El presidente del Banco Central asistirá a una reunión del BIS en Shanghái y mantendrá encuentros bilaterales con las autoridades asiáticas. El acuerdo por 20.000 millones de dólares vence el próximo de 6 agosto y el Gobierno busca extenderlo por otros tres años, en medio de las presiones de Washington para reducir la influencia de Pekín en la región.
El presidente del Banco Central de la República Argentina (BCRA), Santiago Bausili, emprenderá la próxima semana un viaje estratégico a China con el objetivo central de destrabar la renovación del swap de monedas vigente con el gigante asiático. Si bien el propósito formal de su agenda en Shanghái es participar de una asamblea del Banco de Pagos Internacionales (BIS), el funcionario aprovechará la oportunidad para abrir canales directos de negociación con las autoridades del Banco Popular de China, de cara al vencimiento del acuerdo marco previsto para el próximo 6 de agosto.

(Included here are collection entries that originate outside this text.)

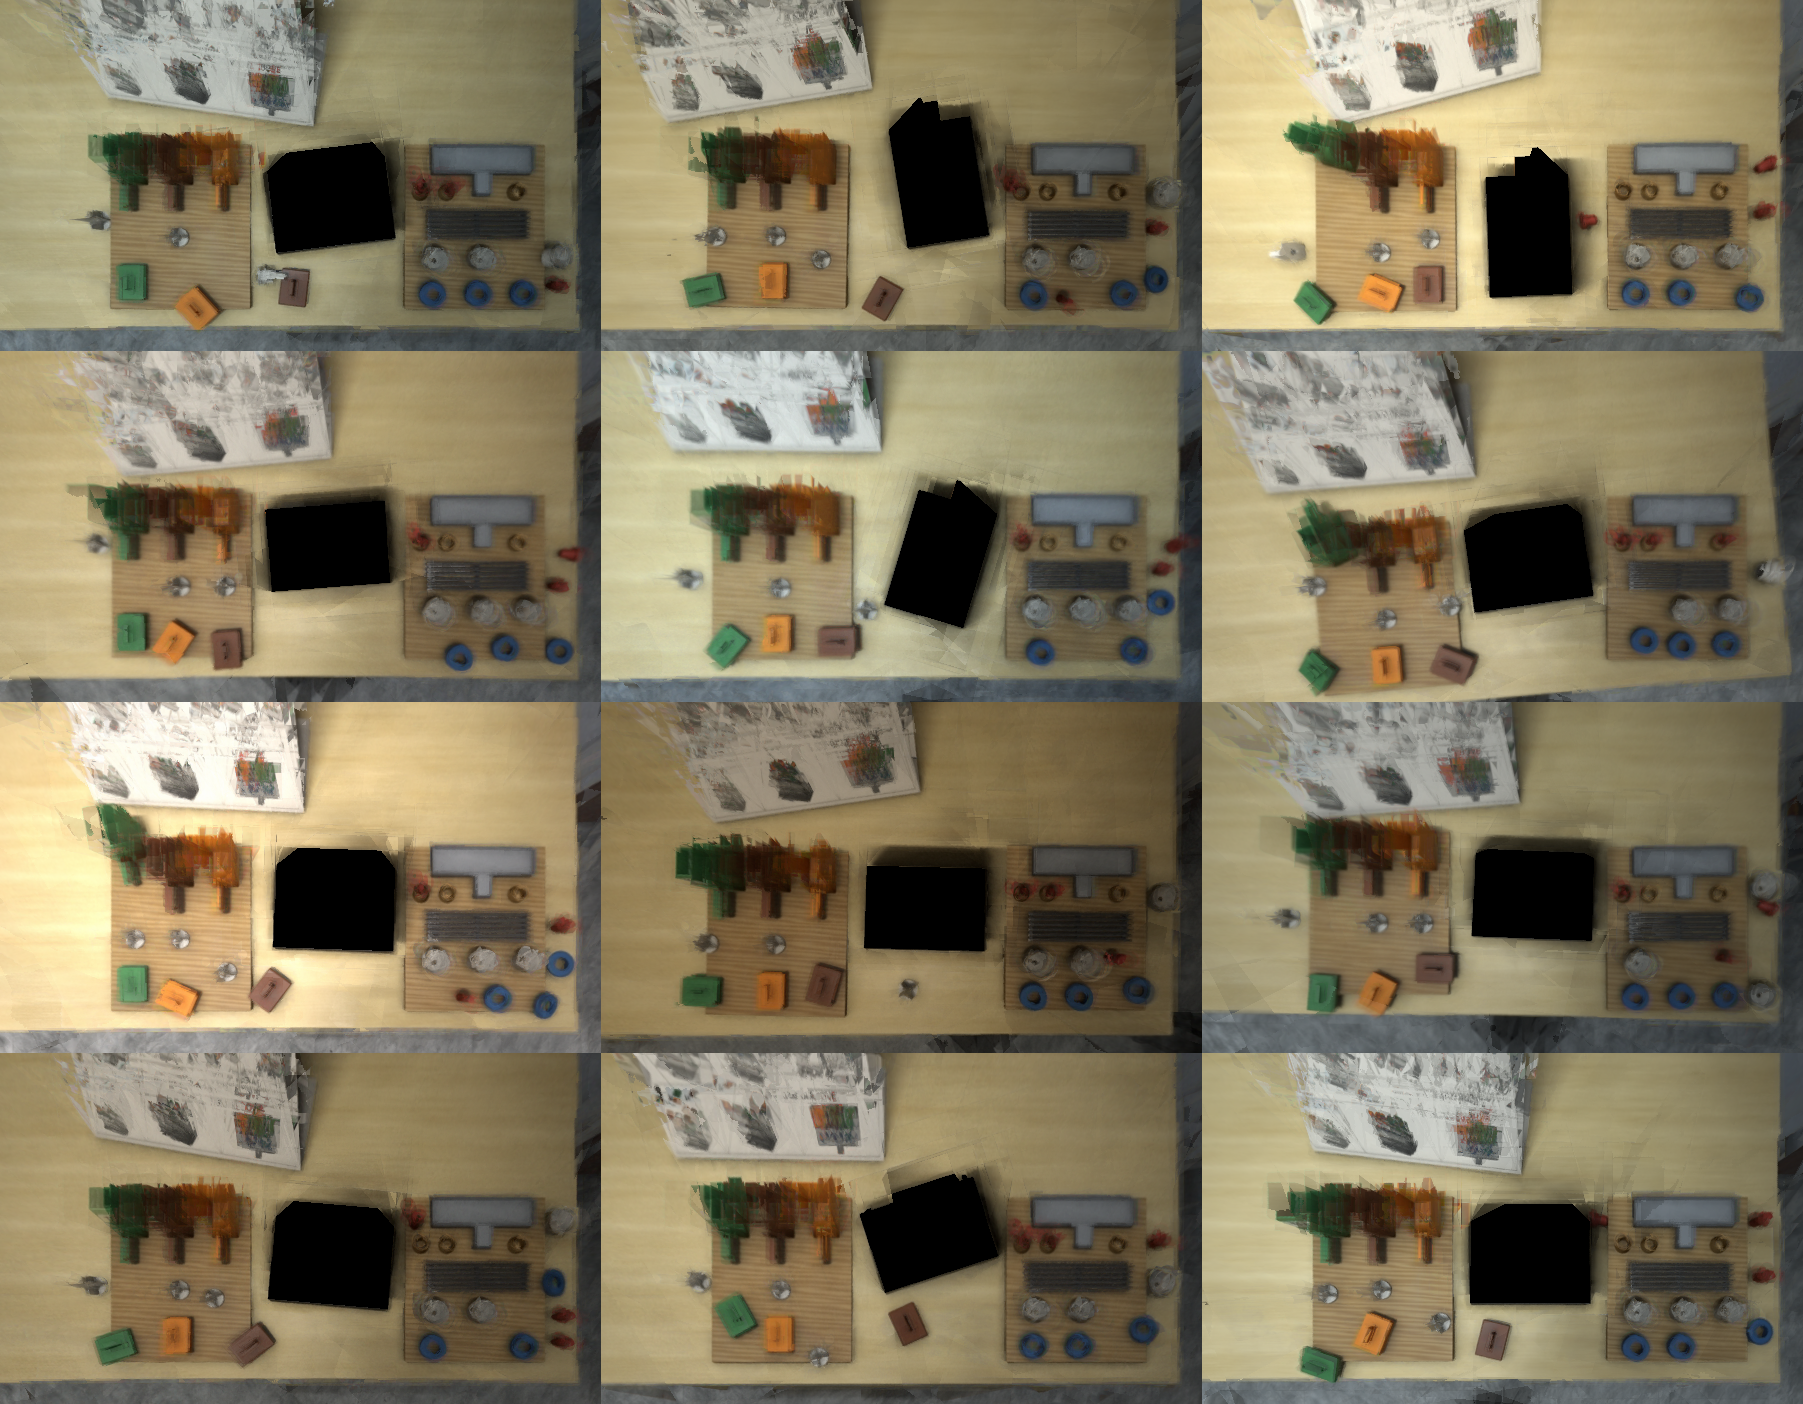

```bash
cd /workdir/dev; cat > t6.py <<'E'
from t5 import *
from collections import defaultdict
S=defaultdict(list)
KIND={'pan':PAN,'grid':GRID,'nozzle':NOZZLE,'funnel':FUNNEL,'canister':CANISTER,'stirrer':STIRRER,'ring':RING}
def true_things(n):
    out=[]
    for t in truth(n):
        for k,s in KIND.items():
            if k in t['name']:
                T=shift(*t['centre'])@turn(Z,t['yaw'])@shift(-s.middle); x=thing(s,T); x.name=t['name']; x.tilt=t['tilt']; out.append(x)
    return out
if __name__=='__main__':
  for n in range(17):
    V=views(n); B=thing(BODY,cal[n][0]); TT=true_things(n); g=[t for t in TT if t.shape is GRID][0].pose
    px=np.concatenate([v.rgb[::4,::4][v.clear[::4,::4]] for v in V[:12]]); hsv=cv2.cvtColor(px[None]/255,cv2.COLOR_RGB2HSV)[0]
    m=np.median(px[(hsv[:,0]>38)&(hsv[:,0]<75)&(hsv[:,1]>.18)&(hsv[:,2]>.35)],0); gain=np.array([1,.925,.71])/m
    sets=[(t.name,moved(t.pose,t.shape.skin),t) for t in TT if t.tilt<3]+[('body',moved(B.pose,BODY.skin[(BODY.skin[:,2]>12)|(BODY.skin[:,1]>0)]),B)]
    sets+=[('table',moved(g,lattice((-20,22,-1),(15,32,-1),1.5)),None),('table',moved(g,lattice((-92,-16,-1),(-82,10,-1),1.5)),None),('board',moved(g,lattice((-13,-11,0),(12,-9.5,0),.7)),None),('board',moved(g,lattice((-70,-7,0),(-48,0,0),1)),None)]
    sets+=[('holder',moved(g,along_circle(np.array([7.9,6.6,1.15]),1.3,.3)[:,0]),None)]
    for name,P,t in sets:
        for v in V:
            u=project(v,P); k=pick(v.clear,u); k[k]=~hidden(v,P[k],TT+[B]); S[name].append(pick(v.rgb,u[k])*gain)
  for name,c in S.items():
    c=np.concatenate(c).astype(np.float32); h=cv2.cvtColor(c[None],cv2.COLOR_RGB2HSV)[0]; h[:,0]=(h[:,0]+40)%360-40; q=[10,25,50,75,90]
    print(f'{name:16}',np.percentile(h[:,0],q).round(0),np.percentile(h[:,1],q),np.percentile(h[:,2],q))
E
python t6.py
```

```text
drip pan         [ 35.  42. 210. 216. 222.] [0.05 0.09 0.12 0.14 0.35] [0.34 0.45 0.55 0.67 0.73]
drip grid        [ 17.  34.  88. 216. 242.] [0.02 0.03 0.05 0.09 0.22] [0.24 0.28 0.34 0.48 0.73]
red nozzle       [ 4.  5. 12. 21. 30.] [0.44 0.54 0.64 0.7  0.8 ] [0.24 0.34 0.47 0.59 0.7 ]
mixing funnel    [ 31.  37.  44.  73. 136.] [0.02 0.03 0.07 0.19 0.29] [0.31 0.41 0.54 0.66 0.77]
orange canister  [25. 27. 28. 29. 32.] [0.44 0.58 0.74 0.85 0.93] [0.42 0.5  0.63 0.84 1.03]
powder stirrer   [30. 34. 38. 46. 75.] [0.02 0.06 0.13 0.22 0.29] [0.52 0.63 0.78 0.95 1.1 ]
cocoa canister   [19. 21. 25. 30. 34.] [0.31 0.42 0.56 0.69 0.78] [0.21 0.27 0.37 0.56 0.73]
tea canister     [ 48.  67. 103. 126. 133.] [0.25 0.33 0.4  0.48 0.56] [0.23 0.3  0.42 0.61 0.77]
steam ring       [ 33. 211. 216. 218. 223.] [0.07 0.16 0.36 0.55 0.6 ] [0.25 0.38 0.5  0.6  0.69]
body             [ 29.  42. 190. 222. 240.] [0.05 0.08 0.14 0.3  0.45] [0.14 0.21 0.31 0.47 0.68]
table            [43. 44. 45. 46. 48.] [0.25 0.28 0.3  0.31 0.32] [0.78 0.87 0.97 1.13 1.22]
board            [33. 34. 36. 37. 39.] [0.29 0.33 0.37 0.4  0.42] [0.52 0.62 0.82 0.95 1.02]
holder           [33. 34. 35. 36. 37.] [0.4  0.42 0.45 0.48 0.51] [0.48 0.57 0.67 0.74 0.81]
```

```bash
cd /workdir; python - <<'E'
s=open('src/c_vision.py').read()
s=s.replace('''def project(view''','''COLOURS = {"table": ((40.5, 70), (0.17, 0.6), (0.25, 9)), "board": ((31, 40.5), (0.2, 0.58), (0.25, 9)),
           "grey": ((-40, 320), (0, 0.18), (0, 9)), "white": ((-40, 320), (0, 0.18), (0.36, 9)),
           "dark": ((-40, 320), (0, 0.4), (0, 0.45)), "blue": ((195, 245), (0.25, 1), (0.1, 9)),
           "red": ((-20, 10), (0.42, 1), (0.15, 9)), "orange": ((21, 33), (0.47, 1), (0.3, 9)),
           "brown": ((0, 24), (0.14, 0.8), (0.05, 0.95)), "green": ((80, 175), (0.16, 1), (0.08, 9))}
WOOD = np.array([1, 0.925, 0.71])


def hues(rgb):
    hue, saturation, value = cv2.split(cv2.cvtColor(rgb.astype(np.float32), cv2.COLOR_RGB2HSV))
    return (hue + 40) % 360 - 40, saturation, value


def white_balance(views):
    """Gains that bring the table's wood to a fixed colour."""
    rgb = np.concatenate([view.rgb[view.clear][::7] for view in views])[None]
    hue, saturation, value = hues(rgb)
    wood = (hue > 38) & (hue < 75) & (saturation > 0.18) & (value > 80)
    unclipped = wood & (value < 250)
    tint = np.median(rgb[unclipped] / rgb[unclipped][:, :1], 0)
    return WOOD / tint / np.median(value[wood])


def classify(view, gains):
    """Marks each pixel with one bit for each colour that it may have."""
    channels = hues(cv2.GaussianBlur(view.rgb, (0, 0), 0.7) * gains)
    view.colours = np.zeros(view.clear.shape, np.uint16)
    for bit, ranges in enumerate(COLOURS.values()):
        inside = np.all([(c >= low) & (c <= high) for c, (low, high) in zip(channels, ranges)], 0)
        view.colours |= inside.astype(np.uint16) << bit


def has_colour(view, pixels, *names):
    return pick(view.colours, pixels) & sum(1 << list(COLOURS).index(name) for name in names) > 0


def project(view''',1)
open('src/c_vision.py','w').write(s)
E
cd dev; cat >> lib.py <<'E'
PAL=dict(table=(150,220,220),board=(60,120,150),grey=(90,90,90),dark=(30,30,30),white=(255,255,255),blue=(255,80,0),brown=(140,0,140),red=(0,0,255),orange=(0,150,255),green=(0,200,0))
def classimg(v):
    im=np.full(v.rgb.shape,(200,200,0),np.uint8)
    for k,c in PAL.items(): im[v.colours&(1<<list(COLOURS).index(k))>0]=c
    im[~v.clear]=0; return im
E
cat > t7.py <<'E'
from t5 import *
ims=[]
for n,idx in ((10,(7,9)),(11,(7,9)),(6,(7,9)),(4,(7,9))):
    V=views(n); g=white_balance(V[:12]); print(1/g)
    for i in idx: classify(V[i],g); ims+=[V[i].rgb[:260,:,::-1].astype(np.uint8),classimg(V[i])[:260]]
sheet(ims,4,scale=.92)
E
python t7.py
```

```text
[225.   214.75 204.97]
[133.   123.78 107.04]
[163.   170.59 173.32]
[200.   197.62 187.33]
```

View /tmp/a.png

El intercambio de monedas, que constituye un pilar clave para la contabilidad de las reservas internacionales brutas de la autoridad monetaria, alcanza un monto total de 130.000 millones de yuanes, una cifra equivalente a unos 20.000 millones de dólares. Durante la gestión de Alberto Fernández, la entidad monetaria llegó a activar un tramo de 5.000 millones de dólares para financiar importaciones y afrontar obligaciones con el Fondo Monetario Internacional (FMI) y otros acreedores externos sin resentir las reservas líquidas.
De acuerdo con el último balance del BCRA, la entidad viene cancelando gradualmente dicho uso; al mes de enero de este año, el saldo remanente por saldar se ubicaba en torno a los 675 millones de dólares, previéndose su liquidación total en el transcurso de los próximos meses.
La postura del jefe de la autoridad monetaria frente a sus contrapartes asiáticas se apoya en la continuidad institucional de un mecanismo que opera desde el año 2009. En sus últimas apariciones públicas, Bausili ratificó el excelente nivel de diálogo que mantiene con Pekín y desestimó cualquier alteración sustancial en las bases del entendimiento, proyectando una renovación por un nuevo período de tres años, en sintonía con las prórrogas que se instrumentaron históricamente desde el inicio de la cooperación bilateral.
Sin embargo, estas tratativas avanzan en un marco de indudable tensión geopolítica, debido a los recurrentes pedidos que la administración estadounidense de Donald Trump ha trasladado a la Casa Rosada con el fin de neutralizar y recortar los márgenes de influencia de la potencia asiática en el Cono Sur.
En términos estrictamente operativos, el Banco Central detalló en sus informes contables que el swap funciona como un depósito cruzado de reciprocidad financiera: la entidad que solicita la activación abre una cuenta en sus libros a nombre de su contraparte por el monto equivalente en moneda local, mientras que el banco requerido realiza una acción idéntica en sus registros.
Ambas cuentas permanecen sin devengar intereses o remuneraciones mientras los fondos no sean efectivamente aplicados a transacciones comerciales o financieras, y al momento del vencimiento final de cada operación, cada banco debita exactamente el monto que fuera depositado de forma original, garantizando la neutralidad del balance siempre que las líneas de liquidez no se mantengan giradas.